17.5. Quanto ao Juízo 100% digital, os CEJUSCS serão incluídos nesse cálculo?
R: O CNJ reconheceu os CEJUSCS como unidade judiciária (Resolução CNJ n. 219/2016). O conceito de unidade judiciária segue o disposto na Resolução CNJ n. 219/2016, qual seja: “Unidades judiciárias de primeiro grau: varas, juizados, turmas recursais, zonas eleitorais e Centros Judiciários de Solução de Conflitos e Cidadania (Cejuscs), compostos por seus gabinetes, secretarias e postos avançados, quando houver”.

17.6. No que se refere ao balcão virtual, somente as unidades de primeiro grau serão contempladas?
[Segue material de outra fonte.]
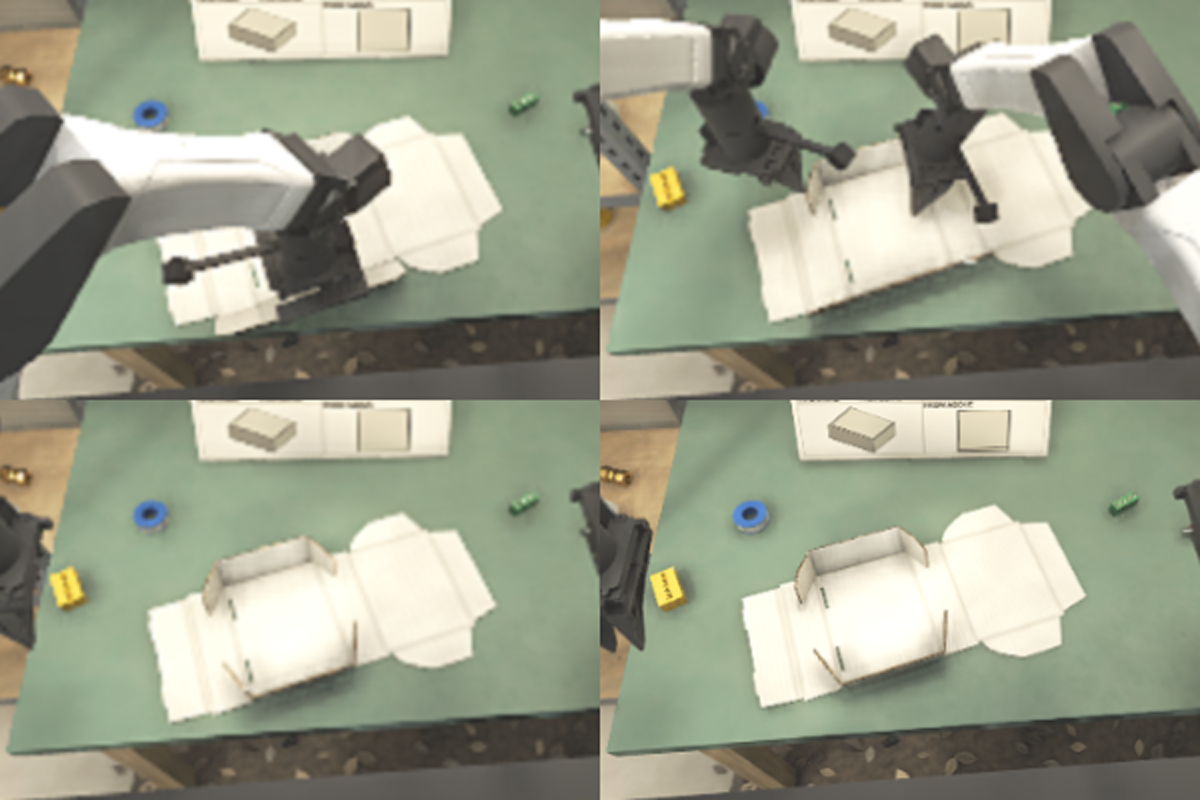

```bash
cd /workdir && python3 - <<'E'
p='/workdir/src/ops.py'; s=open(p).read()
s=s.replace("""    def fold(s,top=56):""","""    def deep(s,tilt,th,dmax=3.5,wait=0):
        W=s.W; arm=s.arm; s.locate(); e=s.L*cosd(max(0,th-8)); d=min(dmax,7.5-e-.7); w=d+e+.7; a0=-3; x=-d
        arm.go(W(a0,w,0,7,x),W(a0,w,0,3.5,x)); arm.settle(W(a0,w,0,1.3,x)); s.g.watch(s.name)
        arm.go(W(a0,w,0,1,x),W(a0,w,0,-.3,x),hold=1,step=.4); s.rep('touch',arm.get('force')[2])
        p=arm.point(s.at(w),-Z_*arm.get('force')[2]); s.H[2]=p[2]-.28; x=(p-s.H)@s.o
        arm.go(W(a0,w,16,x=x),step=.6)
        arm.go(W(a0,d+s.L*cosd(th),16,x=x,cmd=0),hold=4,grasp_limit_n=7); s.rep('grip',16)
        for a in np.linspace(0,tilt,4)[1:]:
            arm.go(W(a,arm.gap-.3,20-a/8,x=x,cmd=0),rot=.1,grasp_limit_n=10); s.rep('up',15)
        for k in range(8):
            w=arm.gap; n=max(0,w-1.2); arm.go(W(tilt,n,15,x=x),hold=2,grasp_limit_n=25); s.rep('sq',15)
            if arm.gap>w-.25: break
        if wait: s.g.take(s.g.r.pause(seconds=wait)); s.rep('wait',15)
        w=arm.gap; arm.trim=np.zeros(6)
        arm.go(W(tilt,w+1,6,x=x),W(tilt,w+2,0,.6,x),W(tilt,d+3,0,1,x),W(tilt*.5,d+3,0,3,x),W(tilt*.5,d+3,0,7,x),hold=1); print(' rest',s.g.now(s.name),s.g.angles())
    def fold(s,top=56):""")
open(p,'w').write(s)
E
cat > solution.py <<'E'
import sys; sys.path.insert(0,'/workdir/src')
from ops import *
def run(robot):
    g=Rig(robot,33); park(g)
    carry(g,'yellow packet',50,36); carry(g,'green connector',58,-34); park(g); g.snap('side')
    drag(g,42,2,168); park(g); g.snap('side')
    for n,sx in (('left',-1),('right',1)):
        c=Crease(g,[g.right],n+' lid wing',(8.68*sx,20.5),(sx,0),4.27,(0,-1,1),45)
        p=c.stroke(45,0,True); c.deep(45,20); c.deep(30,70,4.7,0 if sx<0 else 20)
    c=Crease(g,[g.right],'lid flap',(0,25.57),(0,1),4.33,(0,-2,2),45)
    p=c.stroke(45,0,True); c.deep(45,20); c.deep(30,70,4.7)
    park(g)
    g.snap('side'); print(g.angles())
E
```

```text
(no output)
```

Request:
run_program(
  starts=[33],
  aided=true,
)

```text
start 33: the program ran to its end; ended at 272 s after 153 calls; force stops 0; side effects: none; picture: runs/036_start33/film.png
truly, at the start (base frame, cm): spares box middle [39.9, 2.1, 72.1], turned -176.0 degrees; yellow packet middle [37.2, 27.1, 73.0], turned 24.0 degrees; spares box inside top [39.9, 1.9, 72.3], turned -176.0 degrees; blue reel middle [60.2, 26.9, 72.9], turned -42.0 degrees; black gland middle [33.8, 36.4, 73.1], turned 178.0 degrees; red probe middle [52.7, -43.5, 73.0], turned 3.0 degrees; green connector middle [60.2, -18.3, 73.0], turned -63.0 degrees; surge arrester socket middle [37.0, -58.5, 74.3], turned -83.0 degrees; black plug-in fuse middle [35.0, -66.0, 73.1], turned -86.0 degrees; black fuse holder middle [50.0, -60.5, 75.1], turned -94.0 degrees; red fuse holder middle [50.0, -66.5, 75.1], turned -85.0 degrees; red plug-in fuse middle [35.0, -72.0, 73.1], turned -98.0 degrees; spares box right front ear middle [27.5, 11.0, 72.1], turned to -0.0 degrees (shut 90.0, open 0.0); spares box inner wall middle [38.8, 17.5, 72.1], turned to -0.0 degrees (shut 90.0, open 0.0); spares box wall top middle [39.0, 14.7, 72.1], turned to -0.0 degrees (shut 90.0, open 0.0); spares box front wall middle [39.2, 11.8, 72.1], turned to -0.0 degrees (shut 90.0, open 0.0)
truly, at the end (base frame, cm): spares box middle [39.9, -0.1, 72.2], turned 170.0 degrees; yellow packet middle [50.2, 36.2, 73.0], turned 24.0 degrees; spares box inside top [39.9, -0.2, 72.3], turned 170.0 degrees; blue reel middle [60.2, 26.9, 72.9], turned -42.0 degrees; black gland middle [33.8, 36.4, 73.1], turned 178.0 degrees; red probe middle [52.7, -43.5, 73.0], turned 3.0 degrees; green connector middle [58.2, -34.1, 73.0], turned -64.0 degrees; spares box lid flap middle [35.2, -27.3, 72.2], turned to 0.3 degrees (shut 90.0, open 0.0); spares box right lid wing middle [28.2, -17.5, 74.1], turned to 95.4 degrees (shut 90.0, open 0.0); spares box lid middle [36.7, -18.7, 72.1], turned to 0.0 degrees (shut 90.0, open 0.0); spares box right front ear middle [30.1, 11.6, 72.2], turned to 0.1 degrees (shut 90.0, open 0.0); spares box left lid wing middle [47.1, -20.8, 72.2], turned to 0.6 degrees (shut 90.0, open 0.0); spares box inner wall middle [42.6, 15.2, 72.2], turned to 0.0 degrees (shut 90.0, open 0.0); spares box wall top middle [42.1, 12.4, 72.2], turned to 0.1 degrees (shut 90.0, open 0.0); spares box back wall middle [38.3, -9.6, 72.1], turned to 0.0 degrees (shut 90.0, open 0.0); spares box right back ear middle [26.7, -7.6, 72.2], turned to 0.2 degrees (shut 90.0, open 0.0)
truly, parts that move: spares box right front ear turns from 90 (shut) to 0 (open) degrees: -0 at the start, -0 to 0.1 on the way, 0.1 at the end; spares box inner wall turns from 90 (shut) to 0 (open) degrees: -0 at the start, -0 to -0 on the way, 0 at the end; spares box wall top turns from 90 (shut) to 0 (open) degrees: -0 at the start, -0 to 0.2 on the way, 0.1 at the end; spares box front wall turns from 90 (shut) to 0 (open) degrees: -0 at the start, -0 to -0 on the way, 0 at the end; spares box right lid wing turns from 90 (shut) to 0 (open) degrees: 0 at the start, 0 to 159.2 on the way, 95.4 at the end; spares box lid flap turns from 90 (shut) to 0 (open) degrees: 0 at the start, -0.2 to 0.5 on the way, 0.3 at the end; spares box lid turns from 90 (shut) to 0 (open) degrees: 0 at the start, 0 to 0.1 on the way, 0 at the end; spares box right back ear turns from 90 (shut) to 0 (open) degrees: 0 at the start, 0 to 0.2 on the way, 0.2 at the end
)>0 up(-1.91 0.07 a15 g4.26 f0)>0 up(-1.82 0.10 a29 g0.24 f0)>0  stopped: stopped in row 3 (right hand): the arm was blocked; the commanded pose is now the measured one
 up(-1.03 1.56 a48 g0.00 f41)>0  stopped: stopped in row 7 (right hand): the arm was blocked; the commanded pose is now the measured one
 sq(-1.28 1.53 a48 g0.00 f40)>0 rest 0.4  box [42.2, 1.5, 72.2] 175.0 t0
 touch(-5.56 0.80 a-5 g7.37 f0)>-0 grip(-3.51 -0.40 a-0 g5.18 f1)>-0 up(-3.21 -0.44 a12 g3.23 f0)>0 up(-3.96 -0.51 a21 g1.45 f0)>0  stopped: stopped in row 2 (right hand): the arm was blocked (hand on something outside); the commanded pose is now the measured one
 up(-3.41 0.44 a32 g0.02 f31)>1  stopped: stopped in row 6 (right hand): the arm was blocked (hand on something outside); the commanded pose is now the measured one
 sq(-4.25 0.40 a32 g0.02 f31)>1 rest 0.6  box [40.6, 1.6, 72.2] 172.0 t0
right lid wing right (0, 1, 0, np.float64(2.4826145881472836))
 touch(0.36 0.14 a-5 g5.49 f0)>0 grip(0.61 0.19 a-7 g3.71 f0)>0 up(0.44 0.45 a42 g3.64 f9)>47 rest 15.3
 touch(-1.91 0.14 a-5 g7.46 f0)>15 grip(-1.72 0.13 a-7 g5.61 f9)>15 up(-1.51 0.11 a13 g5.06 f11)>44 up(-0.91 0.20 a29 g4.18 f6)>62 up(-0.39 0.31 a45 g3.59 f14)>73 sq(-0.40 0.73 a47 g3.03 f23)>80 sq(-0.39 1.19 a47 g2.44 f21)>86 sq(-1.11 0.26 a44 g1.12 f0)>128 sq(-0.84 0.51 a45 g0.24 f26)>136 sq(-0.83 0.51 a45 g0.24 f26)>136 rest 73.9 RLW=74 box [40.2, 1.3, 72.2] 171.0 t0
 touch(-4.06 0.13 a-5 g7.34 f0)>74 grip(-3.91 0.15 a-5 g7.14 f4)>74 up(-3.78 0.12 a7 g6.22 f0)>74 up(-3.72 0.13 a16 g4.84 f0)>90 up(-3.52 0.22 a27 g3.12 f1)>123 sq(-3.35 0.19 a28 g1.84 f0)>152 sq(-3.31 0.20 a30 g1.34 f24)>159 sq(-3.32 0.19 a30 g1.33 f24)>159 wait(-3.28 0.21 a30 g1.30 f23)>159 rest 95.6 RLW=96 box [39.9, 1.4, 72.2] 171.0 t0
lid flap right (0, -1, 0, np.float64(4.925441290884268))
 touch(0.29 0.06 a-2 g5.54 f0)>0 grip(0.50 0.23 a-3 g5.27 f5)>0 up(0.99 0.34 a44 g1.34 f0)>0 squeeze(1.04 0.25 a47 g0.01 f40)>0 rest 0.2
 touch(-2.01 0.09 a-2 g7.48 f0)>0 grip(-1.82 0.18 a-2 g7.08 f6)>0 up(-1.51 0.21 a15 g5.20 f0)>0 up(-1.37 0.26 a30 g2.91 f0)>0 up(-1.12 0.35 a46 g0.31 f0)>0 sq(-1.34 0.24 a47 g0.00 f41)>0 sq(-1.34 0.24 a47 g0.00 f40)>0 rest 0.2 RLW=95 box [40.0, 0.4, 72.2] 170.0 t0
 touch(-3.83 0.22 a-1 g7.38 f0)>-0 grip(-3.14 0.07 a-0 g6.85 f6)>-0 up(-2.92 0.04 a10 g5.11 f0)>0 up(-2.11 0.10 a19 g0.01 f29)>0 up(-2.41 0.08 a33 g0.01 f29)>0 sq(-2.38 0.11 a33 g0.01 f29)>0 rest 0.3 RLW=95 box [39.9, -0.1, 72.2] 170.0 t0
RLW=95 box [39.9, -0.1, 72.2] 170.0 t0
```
Se cabível ao segundo grau, quais as unidades serão contempladas?
R: D Todas as unidades fins devem ser contempladas, sendo que as de segundo grau deve abranger inclusive gabinete e secretarias. Na Justiça Eleitoral, a norma se aplica apenas para a atividade jurisdicional.

17.7. Na pontuação dos requisitos tem a terminologia “até x pontos”. Há uma pontuação reduzida, proporcional ou há um erro no requisito?
R: Houve um erro de digitação: “até”.

17.8. Obrigatoriamente o MPM vai exigir produtividade associada às varas?
R: São requisitos diferentes, um é enviar os dados no Módulo de Produtividade (eixo de dados e tecnologia), e o outro é preencher qual tipo de vara, se tem vara implantada ou não.
Assim, os dados das varas têm que ser enviados normalmente, até o dia 20 de cada mês.

17.9. O CNJ informou que no Módulo de Produtividade Mensal está por padrão marcado ‘Não’ para juízo 100% digital, mas quando fazemos o download da planilha, nas unidades aparece “nulo”, sem informação. Sem ‘Não’ e sem ‘Sim’.
R. Para todos os efeitos, consideraremos o não preenchimento como ‘Não’. O tribunal pode encaminhar a atualização apenas das unidades que tiverem adesões ao Juízo 100% Digital ou Núcleo 4.0.

17.10. Caso o tribunal tenha aderido ao Juízo 100% digital, o campo da data final deve ser deixado em branco? ou preenchido com “indeterminado”?
R. Não preencher o campo.

17.11. Para qual e-mail devem ser encaminhadas as dúvidas referentes ao balcão virtual?
R. Devem ser encaminhadas ao DTI do CNJ: dti@cnj.jus.br.

18. Balcão Virtual
R. Para fins do Prêmio CNJ de Qualidade, não será exigido balcão virtual exclusivo nos gabinetes desembargadores e de ministros, sendo aceita a existência do balcão virtual em secretarias e órgãos colegiados. Contudo, em relação ao CUMPRDEC, deverá ser comprovado que o balcão virtual em segundo grau e nos tribunais superiores deverá permitir o agendamento com os desembargadores/ministros.